The xanthine oxidase inhibitors allopurinol and febuxostat block uric acid production and are used primarily for chronic gout; in the setting of acute gout, effective anti-inflammatory therapy is first established . Side effects of allopurinol include diarrhea, thrombocytopenia, hepatitis, and skin eruptions that can range from morbilliform to erythroderma to Stevens–Johnson syndrome/toxic epidermal necrolysis (SJS/TEN). HLA-B*58:01-positive individuals are at markedly increased risk of developing severe cutaneous adverse reactions, including both SJS/TEN and DRESS. Of note, this allele is most common in those of Han Chinese, Korean or Thai descent. Major side effects of febuxostat are liver enzyme elevations and cardiovascular thromboembolic events . Drug–drug interactions, e.g. with azathioprine, can occur with both of these medications (see Fig. 130.4 ). Uricosuric agents such as oral probenecid can be added or used as second-line therapy for patients with normal renal function and no renal stones. Overall, maintenance of a serum uric acid level of ≤6 mg/dl is recommended. A newer agent, lesurinad, is a selective inhibitor of reabsorption of uric acid.

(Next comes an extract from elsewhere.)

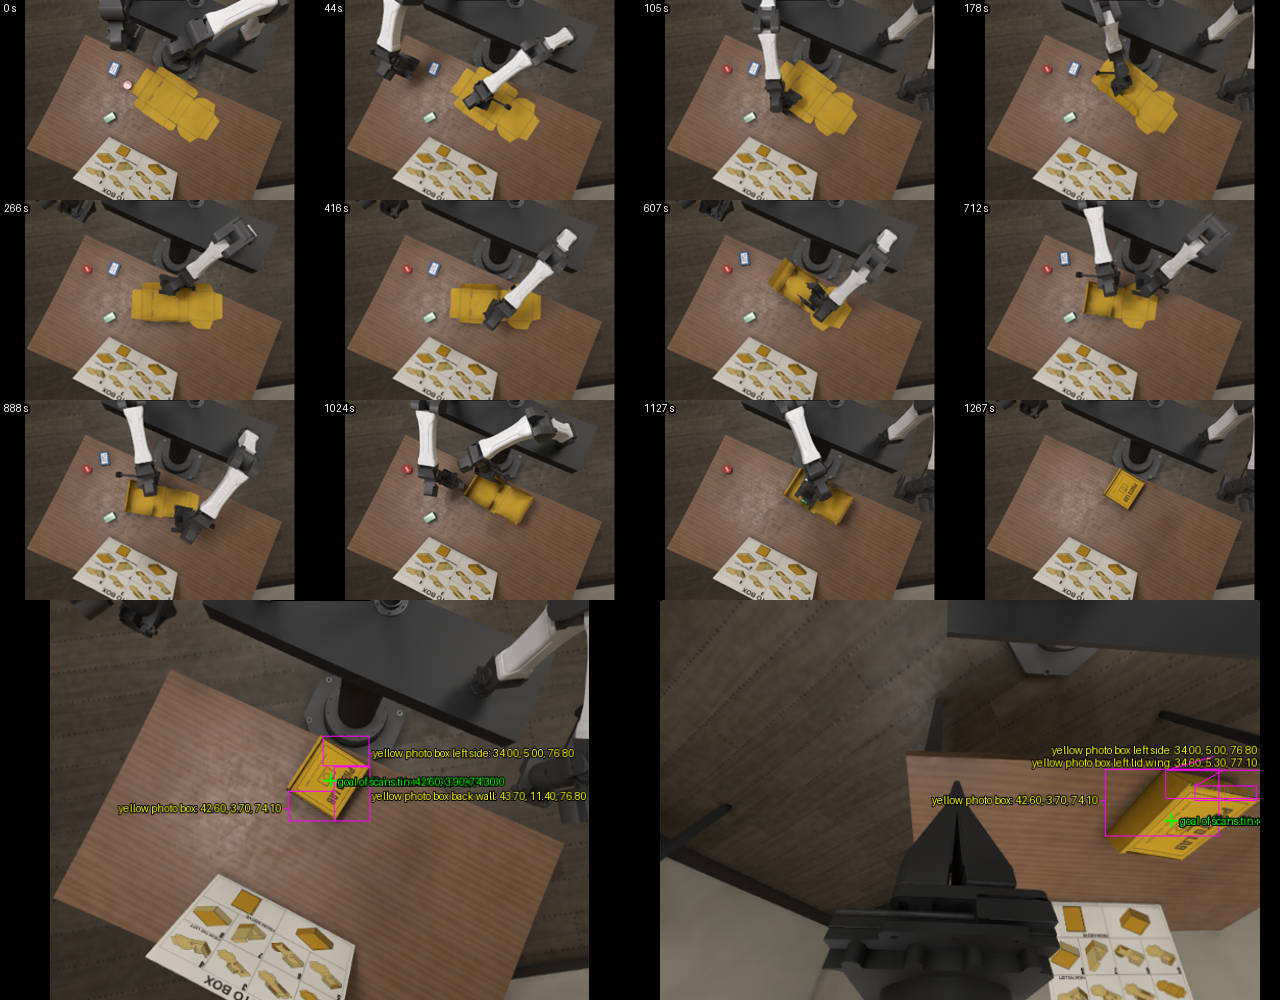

Some patients may benefit from a reduction in purine-rich foods (e.g. organ meats [liver, heart], fish), alcohol consumption, and body weight . In the setting of potential tumor lysis syndrome, intravenous rasburicase can be administered, which rapidly converts uric acid to the more soluble allantoin. Bimonthly intravenous pegloticase , which has the same mechanism of action, is approved for patients with chronic gout refractory to conventional therapy, and improvement in tophi has been observed. IL-1 blocking agents (e.g. anakinra, canakinumab ) have been used for recurrent acute gout unresponsive to other therapies, but are not currently FDA-approved for this indication (see Fig. 45.13 ).